Downlink status of internal temperature, humidity and the battery voltage.
We got sufficient data to improve the next probes design. Battery voltage measurement seems to be a bit questionable, but this will need further investigation. I suspect it's not a sensing problem but a misunderstanding on my part on how to interpret the data.
 
Detect precipitation, e.g. rain
We detected a short rainfall, but we did not detect decreased soil resistivity. That could be caused by already very wet soil, or i might need to delve further into the data.
Measure soil resistance
We got some great data from the soil resistance experiment. We also proved that soil and air humidity are correlated. The data needs further investigation to design better instruments for future missions, but it's a great baseline.

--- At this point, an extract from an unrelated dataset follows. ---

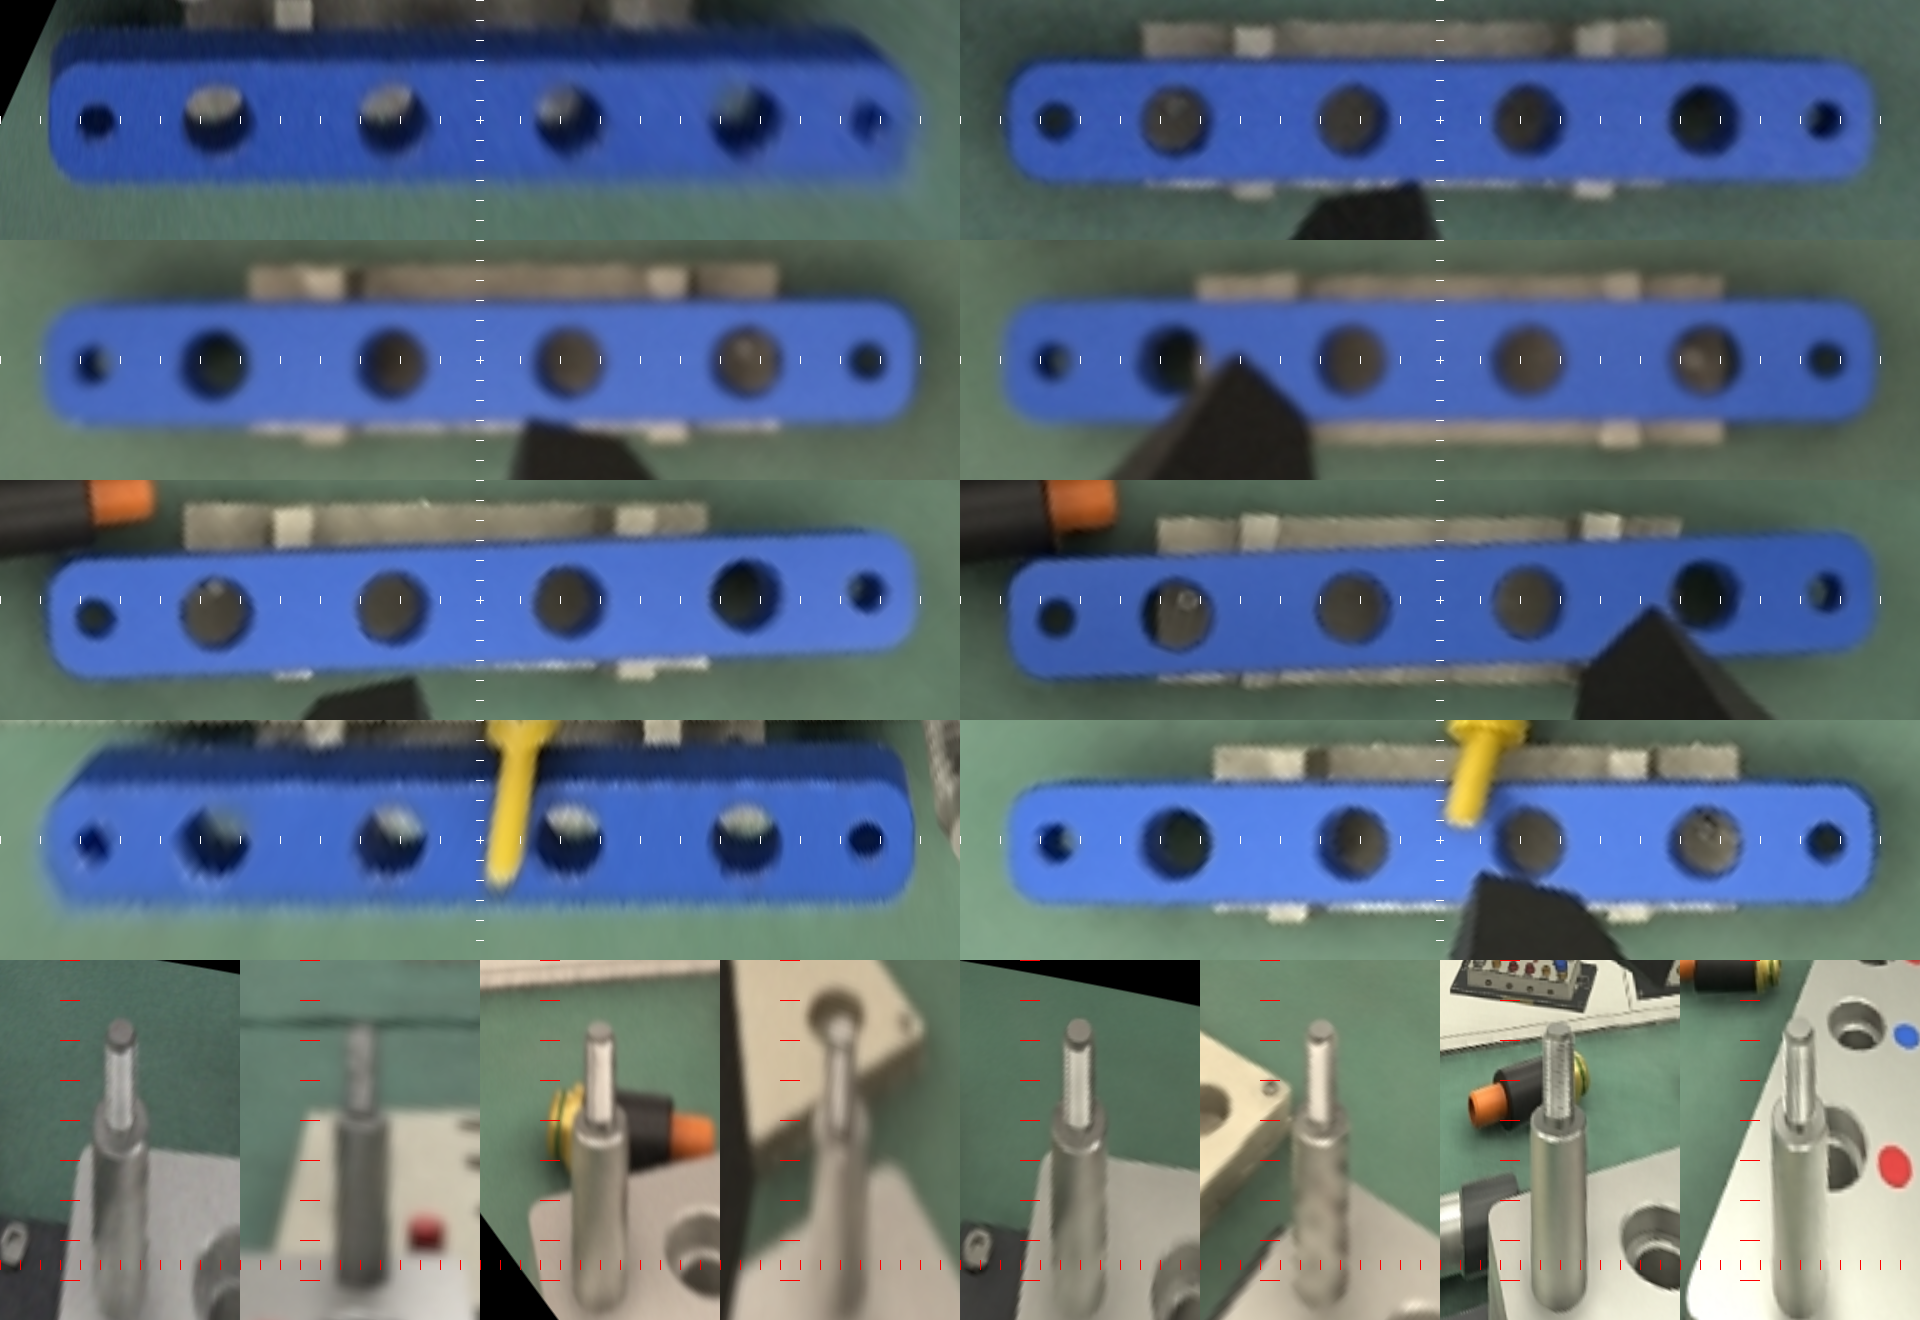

Prove solar charging and evaluate power system design
Solar charging works, though not to the extend of keeping the probe online during all nights. The solar panels, in combination with the placement of the probe (limited time for charging each day) don't provide enough energy. This is the main reason i'm going to shut down the probe after only a week. I'm planning to launch an improved version as a new mission within a few weeks.
I'm still counting the design as a success because it basically works and it gives us enough information to improve the existing design by just slapping more/bigger panels on.
I'm still keeping the probe running for a couple of days, just to see how well it recovers after a power loss.
Function for a week
The probe survived a week. Barey, due to the above mentioned solar power issues. But it survived. And, as far as i can tell before disassembly of the probe, it survived without major water ingress, despite rain and daily morning dew.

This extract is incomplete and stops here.